Another approach is subsidized youth employment programs. These could include tax incentives for employers who hire teens or government-sponsored job training and apprenticeship programs. These programs not only offset the cost of higher wages but also help prepare teens for long-term employment.
Regional adjustments should also be considered. A $15 minimum wage may have very different effects in New York City versus a rural town in upstate New York. Allowing municipalities to tailor wage floors based on local economic conditions can improve policy precision.

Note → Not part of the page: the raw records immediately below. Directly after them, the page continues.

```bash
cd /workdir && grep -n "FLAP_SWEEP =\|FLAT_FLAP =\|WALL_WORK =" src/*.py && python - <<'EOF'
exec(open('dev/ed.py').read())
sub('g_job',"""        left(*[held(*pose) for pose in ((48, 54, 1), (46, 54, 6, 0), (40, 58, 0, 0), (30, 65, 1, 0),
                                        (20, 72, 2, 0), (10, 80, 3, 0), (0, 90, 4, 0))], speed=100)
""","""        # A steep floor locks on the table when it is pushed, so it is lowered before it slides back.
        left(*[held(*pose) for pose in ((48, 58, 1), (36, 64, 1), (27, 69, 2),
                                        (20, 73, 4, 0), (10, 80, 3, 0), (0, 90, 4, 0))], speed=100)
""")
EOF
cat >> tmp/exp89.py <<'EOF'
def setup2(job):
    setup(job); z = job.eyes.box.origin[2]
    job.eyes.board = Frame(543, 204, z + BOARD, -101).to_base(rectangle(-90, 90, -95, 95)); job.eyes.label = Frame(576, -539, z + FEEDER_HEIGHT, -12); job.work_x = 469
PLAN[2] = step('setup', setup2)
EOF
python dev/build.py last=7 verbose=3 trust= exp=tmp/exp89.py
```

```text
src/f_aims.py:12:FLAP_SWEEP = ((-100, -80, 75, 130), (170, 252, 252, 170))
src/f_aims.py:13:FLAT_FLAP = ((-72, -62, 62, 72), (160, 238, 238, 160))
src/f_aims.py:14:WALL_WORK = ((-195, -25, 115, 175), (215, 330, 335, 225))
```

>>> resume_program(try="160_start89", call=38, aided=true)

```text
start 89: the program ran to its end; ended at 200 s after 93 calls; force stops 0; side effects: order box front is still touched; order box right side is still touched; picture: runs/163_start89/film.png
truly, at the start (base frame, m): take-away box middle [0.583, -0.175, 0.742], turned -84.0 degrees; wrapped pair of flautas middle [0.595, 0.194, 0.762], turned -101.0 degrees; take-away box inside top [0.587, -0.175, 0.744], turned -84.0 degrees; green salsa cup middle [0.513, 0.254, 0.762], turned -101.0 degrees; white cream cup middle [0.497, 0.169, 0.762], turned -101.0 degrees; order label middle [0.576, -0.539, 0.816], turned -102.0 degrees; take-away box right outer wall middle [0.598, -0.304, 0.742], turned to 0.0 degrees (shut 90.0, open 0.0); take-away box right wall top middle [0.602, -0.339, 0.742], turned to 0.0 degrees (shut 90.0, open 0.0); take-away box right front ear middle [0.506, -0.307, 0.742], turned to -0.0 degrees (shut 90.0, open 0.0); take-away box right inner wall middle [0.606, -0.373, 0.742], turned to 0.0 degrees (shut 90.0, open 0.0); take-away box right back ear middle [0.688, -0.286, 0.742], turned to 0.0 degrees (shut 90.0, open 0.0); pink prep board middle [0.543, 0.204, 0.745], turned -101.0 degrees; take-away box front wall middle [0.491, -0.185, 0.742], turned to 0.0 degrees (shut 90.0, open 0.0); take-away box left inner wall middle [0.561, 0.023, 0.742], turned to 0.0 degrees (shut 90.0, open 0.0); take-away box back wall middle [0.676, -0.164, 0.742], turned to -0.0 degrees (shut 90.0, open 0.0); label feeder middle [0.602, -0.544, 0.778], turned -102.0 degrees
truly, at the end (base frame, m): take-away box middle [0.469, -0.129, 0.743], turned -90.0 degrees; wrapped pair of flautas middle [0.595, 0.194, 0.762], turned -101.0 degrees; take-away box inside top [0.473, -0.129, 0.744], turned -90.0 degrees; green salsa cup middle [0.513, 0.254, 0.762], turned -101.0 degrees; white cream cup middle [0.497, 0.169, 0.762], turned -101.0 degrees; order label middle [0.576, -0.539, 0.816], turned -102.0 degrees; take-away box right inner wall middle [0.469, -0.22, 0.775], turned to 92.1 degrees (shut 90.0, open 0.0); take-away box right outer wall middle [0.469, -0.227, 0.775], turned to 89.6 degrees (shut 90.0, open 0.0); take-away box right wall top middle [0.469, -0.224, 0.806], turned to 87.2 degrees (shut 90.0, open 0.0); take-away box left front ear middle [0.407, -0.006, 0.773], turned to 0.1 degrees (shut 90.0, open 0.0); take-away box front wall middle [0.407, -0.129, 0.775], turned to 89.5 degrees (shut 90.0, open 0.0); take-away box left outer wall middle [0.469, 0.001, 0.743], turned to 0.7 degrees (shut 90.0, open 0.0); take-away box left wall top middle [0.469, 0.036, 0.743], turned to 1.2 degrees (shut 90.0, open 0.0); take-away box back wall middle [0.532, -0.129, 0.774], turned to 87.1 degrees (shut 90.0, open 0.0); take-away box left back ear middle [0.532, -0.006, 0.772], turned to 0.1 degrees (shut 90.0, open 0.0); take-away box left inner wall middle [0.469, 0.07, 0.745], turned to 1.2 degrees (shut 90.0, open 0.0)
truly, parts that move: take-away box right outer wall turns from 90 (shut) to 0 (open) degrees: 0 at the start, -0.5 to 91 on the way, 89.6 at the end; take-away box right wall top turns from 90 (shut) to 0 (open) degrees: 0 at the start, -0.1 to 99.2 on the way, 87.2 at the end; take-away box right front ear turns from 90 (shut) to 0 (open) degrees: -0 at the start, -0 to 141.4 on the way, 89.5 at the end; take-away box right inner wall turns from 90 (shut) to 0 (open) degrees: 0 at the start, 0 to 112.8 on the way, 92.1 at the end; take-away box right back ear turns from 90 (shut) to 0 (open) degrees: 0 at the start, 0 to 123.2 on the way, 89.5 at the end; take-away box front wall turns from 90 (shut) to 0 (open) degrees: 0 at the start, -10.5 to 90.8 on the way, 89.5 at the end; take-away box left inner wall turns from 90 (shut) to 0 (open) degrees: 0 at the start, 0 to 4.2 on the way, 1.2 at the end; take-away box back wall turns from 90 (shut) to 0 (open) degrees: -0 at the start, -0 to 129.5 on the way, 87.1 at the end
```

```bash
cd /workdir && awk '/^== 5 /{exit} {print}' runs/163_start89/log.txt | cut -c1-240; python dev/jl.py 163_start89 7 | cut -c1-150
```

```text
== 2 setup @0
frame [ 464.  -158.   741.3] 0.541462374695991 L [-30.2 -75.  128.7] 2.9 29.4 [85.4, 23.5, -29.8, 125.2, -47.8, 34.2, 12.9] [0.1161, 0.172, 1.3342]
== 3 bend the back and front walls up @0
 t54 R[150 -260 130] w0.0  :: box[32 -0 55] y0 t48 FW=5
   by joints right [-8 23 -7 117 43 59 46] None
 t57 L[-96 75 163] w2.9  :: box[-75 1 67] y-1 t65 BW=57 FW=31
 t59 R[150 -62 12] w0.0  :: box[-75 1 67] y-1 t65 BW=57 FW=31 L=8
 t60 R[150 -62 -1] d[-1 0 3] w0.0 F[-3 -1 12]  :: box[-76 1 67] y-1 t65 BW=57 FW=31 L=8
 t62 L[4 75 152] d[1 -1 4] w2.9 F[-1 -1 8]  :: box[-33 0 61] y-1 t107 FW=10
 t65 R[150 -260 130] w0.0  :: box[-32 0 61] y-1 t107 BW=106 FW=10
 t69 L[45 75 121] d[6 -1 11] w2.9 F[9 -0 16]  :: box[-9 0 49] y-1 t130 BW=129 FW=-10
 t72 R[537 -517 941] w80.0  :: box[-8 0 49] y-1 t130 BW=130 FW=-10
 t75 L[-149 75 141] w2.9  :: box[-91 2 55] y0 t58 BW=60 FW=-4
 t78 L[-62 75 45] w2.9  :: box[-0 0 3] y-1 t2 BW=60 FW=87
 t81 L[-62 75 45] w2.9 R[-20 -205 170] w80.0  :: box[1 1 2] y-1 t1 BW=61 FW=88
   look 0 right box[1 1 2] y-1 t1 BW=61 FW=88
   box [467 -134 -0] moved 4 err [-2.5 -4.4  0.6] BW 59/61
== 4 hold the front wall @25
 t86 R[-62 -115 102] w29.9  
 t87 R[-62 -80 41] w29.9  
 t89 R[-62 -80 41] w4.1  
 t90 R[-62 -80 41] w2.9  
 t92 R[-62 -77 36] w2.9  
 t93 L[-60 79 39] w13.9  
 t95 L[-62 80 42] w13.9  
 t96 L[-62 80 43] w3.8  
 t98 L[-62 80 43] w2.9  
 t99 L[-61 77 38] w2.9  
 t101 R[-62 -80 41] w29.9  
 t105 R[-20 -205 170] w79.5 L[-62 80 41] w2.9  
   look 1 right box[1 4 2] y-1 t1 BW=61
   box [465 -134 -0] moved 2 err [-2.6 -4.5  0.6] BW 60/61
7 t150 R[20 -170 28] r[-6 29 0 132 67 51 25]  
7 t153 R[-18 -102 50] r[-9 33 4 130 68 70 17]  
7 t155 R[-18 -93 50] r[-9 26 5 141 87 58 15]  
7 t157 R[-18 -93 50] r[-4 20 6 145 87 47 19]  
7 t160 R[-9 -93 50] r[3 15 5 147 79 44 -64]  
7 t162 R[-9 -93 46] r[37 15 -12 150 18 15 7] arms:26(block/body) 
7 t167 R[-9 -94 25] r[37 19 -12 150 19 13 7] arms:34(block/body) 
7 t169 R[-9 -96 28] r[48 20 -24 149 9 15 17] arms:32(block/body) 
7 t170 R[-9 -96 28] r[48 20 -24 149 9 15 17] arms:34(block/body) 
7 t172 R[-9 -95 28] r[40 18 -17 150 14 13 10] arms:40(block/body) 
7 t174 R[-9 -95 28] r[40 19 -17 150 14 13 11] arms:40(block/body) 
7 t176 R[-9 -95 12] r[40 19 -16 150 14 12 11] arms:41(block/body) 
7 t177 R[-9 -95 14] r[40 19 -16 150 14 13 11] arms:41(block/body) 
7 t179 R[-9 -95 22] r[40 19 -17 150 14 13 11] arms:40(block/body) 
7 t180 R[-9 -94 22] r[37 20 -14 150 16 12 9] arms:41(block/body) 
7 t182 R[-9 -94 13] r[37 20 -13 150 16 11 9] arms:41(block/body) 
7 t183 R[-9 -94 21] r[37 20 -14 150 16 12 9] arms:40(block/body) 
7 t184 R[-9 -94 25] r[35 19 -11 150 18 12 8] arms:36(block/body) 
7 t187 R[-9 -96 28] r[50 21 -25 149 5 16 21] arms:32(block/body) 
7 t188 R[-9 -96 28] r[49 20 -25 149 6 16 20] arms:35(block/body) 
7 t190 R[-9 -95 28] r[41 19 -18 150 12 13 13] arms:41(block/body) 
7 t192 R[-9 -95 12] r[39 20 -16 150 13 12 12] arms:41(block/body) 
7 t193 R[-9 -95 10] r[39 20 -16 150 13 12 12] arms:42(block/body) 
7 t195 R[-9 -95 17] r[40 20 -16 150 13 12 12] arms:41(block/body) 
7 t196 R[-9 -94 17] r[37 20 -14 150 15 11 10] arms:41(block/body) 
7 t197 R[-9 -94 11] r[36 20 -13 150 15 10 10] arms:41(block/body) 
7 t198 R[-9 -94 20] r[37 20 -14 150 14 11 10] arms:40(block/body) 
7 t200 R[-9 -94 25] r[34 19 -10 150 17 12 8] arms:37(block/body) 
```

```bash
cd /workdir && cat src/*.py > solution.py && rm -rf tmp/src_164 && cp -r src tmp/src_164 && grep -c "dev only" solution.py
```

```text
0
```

Finally, policymakers should consider non-wage interventions to support teen employment. For example, encouraging flexible work schedules during school months, streamlining work permit processes for minors, and investing in transportation infrastructure can make it easier for teens to join the workforce.
Data transparency is another critical aspect. States should collect and publish more disaggregated employment data by age group, industry, and region to allow for more robust evaluations of policy impacts.
Overall, the evidence from this study suggests that blanket increases in minimum wage may have unintended consequences for youth employment, and that thoughtful, targeted strategies are needed to ensure inclusive economic growth.
Conclusion
Our analysis of California, Texas, and New York over the 2010–2020 period suggests a modest negative relationship between minimum wage increases and teenage employment. While causality cannot be definitively established in this study, the evidence points to an employment-reducing effect among teens as minimum wages rise. Further empirical work, particularly with richer datasets and more sophisticated econometric methods, is needed to fully understand this complex relationship.
This topic remains central to public policy debates, and understanding its nuances is vital for designing fair and effective labor regulations. A balanced approach that considers both income and employment effects is key to creating policies that benefit all workers, including the youngest and most vulnerable.
References
Neumark, D., & Wascher, W. (2007). Minimum Wages and Employment. Foundations and Trends in Microeconomics.
Card, D., & Krueger, A. B. (1994). Minimum Wages and Employment: A Case Study of the Fast-Food Industry in New Jersey and Pennsylvania. American Economic Review.
Cengiz, D., Dube, A., Lindner, A., & Zipperer, B. (2019). The Effect of Minimum Wages on Low-Wage Jobs. Quarterly Journal of Economics.
U.S. Department of Labor. (2020). Minimum Wage Laws in the States.
Bureau of Labor Statistics. (Various years). Current Population Survey (CPS).